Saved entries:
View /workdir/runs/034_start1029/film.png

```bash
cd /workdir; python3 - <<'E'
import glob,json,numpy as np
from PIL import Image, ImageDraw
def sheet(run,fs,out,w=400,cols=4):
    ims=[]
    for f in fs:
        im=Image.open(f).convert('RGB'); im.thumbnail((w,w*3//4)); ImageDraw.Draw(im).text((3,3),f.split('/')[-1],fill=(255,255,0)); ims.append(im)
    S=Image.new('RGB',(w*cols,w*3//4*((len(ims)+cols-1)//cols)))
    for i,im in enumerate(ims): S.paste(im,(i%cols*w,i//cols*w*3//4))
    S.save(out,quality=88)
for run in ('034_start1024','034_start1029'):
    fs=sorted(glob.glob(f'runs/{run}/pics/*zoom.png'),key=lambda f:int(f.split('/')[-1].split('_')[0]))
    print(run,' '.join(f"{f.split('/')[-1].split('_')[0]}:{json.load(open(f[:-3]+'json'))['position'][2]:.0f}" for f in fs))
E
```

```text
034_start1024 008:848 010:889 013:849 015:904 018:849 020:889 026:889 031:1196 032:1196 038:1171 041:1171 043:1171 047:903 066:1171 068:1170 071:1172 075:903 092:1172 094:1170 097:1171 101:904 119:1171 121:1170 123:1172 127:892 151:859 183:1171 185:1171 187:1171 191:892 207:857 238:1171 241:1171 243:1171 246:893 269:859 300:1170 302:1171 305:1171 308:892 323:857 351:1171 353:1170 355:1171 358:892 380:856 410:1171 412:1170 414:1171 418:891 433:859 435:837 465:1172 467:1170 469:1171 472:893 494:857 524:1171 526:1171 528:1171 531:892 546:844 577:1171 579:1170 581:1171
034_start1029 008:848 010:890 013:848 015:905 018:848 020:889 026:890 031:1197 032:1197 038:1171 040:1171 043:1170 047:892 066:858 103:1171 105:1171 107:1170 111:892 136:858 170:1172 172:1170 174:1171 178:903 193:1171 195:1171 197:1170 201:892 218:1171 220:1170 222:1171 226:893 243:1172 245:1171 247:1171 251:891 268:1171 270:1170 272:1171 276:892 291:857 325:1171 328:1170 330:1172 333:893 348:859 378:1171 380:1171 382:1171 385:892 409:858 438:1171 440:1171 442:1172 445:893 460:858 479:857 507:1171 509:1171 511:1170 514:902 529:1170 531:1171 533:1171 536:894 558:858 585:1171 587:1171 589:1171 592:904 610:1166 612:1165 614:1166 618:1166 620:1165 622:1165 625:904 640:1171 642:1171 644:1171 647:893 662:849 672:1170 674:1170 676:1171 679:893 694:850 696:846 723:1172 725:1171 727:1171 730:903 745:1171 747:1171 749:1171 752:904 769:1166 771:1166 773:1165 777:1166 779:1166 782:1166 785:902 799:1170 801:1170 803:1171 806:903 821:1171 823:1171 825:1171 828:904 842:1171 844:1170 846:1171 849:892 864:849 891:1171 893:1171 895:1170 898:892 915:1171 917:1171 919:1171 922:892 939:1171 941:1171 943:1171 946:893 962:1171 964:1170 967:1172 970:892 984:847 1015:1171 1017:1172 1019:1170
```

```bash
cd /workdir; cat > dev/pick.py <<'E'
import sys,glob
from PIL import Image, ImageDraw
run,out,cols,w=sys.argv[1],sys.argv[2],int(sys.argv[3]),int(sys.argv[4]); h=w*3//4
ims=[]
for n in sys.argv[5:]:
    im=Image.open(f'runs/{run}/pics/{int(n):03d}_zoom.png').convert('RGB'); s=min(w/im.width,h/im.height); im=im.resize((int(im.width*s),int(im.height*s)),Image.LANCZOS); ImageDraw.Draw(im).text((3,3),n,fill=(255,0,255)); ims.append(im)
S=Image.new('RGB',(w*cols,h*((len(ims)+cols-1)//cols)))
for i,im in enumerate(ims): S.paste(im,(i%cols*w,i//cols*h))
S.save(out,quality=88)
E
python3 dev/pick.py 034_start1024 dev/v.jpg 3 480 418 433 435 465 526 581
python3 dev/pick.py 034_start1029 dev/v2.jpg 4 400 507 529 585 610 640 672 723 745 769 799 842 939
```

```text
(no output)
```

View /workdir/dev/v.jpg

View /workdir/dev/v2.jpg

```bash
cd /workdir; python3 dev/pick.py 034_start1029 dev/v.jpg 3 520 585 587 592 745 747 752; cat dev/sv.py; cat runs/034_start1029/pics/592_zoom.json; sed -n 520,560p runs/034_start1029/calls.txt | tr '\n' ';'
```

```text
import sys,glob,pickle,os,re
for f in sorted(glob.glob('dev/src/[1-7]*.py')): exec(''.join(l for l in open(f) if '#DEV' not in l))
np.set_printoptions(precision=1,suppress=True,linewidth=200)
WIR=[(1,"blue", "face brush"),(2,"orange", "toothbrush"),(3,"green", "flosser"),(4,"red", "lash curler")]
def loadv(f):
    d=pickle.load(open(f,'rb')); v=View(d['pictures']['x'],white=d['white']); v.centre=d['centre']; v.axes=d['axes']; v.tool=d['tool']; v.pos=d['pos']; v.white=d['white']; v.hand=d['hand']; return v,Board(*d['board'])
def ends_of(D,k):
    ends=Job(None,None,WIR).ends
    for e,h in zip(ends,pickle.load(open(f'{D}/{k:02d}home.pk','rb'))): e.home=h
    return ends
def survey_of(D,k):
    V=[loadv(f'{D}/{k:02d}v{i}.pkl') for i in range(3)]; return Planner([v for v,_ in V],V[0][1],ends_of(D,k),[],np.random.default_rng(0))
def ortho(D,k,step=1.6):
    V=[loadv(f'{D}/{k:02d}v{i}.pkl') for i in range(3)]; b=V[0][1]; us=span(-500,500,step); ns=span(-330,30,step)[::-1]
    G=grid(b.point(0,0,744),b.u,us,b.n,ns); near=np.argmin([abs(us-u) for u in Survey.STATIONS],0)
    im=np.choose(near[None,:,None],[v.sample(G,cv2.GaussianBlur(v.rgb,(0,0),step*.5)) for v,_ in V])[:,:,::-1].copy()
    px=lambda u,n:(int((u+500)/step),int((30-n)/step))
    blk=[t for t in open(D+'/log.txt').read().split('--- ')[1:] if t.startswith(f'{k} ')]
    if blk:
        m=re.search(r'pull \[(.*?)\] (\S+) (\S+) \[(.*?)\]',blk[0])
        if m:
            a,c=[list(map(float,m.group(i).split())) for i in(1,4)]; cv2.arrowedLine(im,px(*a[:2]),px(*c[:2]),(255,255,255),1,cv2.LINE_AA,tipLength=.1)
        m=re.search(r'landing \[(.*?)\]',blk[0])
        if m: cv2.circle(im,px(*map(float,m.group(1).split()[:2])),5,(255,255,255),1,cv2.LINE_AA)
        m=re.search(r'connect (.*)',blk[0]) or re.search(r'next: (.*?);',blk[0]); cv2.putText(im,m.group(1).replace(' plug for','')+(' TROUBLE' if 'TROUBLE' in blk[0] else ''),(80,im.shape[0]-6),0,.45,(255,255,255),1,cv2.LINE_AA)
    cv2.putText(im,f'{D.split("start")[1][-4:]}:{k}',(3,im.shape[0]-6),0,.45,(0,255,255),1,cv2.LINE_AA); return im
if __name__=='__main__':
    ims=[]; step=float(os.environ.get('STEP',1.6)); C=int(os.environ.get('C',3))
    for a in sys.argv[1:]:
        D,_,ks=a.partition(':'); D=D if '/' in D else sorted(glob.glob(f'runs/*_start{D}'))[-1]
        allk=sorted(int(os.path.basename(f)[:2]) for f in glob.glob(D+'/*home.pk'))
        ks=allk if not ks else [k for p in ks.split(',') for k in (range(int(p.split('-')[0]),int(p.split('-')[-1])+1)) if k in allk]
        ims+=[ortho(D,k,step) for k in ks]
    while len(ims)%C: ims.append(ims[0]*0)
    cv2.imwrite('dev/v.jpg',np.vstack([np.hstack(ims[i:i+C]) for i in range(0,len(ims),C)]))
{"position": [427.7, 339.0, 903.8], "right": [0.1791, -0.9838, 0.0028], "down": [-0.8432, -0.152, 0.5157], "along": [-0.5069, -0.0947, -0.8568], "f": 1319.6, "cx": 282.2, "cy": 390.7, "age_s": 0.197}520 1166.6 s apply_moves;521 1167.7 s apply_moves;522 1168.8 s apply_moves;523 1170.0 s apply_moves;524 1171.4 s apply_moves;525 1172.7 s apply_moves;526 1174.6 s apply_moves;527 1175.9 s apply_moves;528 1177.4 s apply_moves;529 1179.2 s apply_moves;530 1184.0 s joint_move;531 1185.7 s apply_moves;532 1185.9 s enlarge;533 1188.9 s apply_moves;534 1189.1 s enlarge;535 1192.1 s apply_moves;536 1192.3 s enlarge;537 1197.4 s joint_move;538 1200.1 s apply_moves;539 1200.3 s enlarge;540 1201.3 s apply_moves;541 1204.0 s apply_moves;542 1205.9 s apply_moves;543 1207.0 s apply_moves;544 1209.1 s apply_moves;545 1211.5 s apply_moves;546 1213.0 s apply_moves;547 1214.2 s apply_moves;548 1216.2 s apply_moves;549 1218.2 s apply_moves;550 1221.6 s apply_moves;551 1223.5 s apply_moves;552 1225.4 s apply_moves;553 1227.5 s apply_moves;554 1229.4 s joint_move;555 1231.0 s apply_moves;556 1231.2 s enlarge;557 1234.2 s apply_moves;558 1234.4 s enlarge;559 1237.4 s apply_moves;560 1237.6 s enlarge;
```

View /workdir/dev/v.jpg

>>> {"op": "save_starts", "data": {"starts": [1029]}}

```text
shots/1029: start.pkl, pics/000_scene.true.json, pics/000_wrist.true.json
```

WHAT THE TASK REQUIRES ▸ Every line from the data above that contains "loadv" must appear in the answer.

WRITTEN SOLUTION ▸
def loadv(f):
    V=[loadv(f'{D}/{k:02d}v{i}.pkl') for i in range(3)]; return Planner([v for v,_ in V],V[0][1],ends_of(D,k),[],np.random.default_rng(0))
    V=[loadv(f'{D}/{k:02d}v{i}.pkl') for i in range(3)]; b=V[0][1]; us=span(-500,500,step); ns=span(-330,30,step)[::-1]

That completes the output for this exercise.